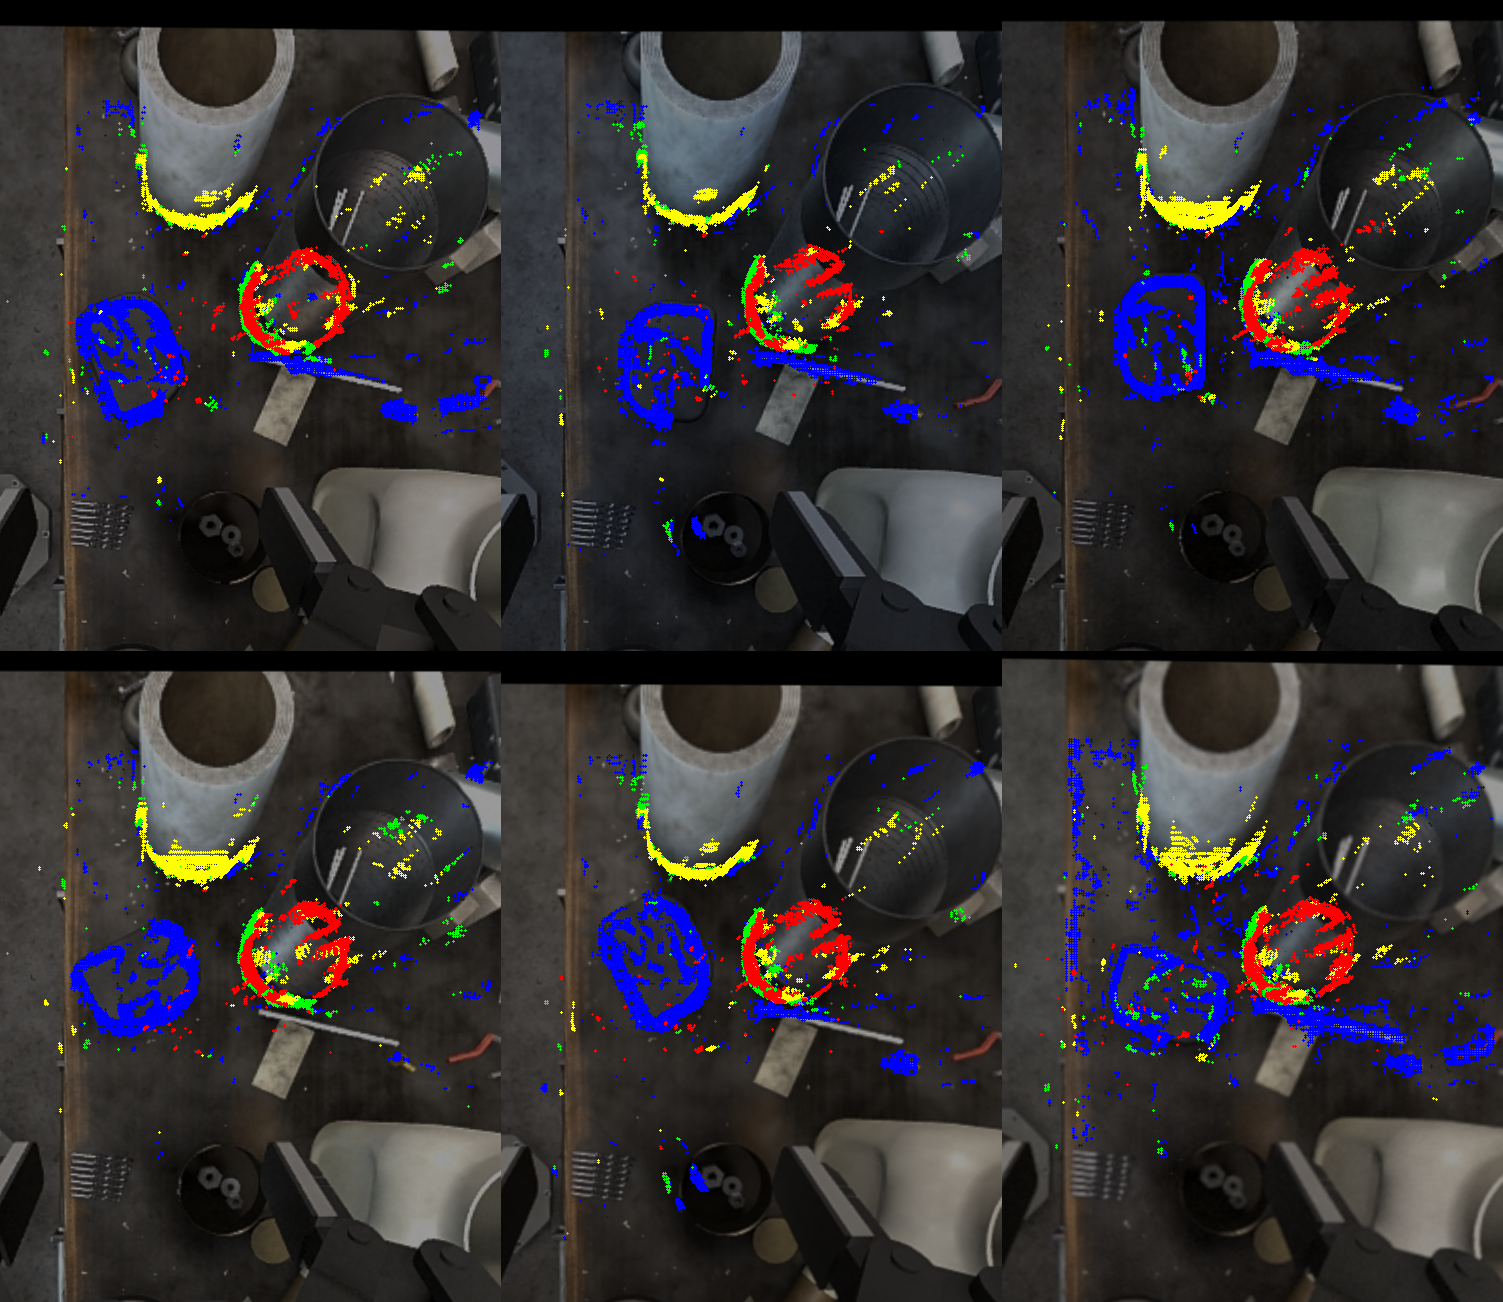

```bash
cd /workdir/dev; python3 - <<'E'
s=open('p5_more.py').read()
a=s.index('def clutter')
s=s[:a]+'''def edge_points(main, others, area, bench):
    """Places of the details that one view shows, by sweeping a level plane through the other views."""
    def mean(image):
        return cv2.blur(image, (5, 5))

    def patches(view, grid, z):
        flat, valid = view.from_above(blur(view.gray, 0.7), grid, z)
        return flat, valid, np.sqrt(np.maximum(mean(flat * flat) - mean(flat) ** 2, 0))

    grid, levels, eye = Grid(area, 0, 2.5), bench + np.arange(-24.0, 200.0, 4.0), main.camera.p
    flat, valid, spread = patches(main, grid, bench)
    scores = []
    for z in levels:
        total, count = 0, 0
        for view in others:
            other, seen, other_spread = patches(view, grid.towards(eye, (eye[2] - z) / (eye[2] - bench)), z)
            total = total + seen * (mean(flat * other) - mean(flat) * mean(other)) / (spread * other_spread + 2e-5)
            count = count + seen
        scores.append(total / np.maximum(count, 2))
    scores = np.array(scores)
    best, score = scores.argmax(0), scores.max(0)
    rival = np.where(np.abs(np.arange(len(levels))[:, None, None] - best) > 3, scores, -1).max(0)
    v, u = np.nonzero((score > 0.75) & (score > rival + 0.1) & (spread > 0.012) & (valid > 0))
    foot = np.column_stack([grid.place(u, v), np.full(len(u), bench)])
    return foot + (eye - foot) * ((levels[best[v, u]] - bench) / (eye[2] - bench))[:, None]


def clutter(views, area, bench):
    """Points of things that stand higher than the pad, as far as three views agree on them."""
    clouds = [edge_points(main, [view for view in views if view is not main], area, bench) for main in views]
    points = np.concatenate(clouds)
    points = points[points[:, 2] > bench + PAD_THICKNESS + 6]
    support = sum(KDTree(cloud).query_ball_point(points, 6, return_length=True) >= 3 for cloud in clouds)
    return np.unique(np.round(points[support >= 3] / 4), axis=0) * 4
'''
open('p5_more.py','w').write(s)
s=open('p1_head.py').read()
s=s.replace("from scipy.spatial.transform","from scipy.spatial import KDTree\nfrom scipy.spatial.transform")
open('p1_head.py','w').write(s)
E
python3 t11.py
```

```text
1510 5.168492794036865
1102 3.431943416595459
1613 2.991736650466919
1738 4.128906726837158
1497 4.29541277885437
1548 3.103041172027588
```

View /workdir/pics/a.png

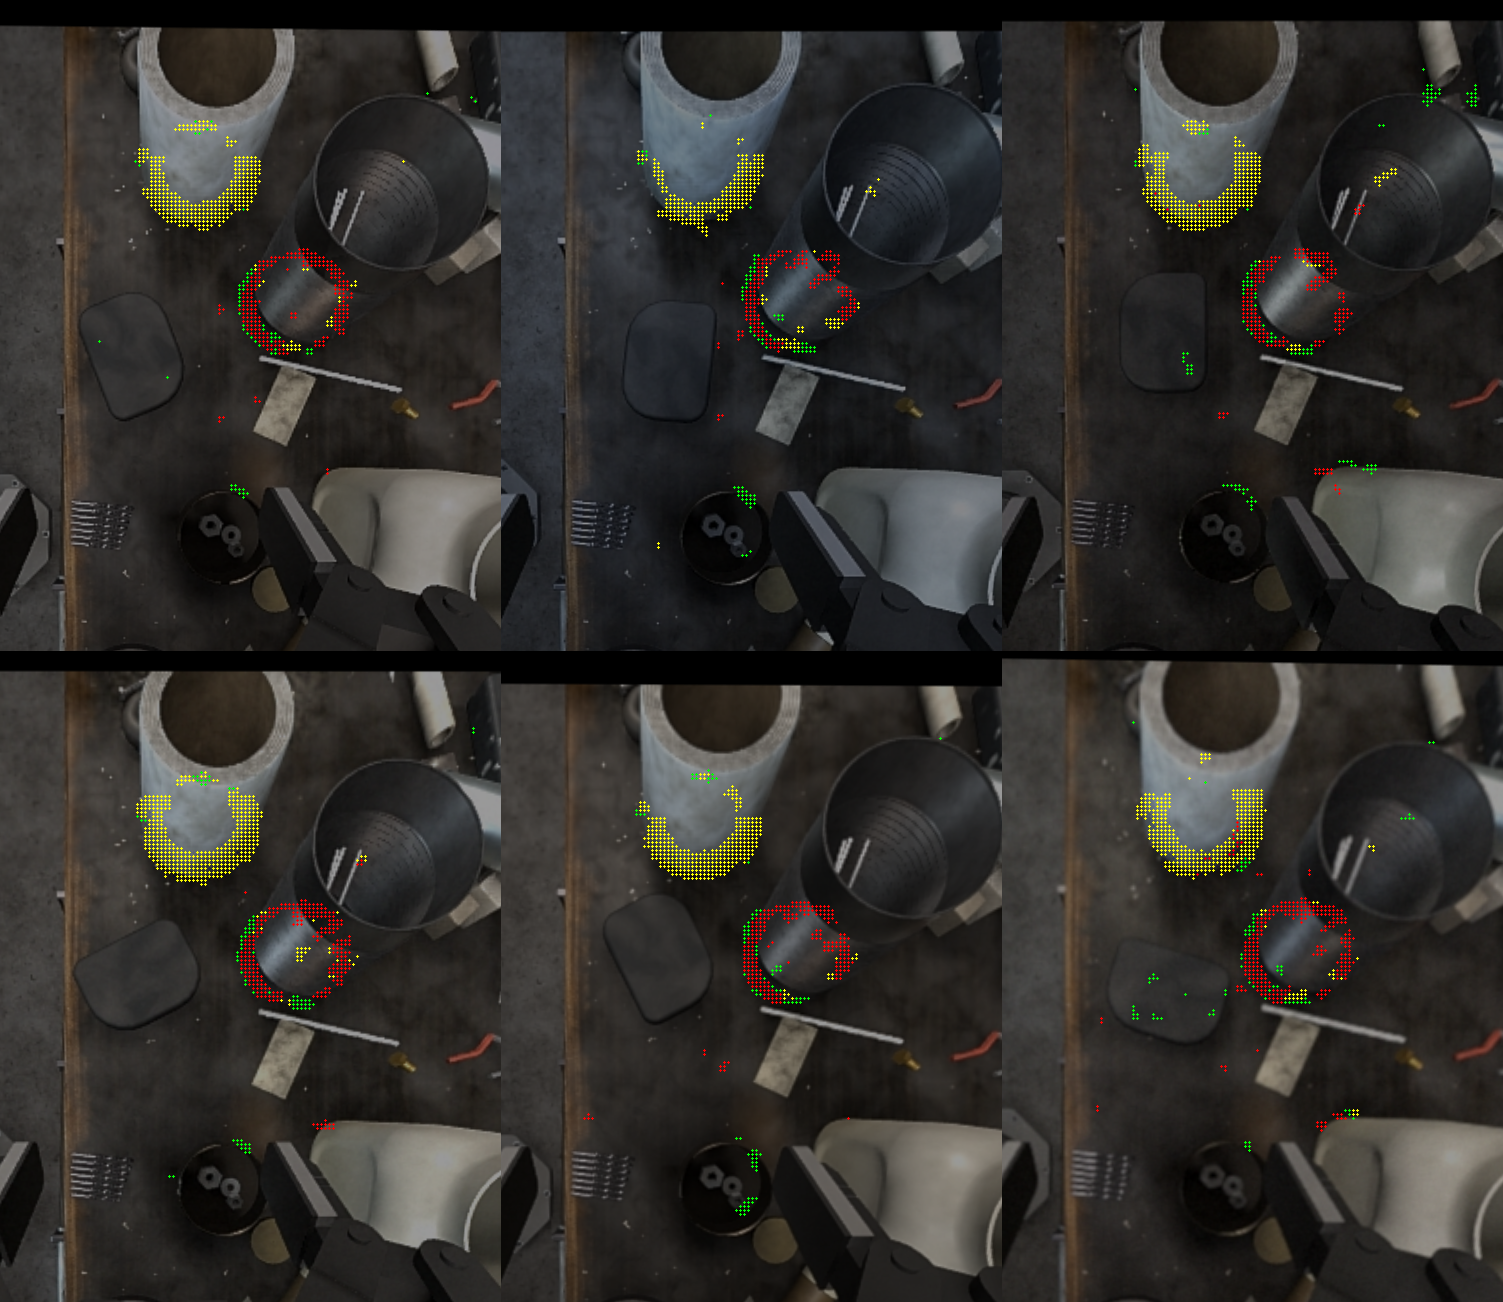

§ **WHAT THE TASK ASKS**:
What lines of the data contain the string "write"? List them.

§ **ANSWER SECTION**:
open('p5_more.py','w').write(s)
open('p1_head.py','w').write(s)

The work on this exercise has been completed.